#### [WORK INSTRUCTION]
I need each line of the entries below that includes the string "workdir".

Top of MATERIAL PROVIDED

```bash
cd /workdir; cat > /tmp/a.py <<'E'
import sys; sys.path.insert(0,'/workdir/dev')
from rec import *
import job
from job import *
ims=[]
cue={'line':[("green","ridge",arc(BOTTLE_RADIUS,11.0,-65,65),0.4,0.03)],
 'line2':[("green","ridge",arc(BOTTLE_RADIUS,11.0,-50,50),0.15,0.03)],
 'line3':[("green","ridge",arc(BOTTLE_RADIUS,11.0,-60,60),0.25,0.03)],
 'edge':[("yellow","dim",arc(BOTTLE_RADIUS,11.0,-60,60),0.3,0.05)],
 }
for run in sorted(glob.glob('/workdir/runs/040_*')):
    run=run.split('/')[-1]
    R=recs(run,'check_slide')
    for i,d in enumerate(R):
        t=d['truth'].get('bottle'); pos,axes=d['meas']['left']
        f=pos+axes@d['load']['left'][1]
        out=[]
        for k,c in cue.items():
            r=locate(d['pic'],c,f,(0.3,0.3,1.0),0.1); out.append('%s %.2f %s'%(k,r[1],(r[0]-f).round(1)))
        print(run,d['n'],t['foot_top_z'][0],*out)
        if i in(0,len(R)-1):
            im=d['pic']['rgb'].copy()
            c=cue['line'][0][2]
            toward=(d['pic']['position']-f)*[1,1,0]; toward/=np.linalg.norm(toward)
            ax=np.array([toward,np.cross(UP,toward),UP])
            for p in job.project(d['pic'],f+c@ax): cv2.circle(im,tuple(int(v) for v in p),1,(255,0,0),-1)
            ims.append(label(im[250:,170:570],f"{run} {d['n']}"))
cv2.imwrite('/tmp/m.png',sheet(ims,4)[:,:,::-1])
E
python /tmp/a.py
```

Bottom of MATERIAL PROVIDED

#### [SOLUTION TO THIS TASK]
cd /workdir; cat > /tmp/a.py <<'E'
import sys; sys.path.insert(0,'/workdir/dev')
for run in sorted(glob.glob('/workdir/runs/040_*')):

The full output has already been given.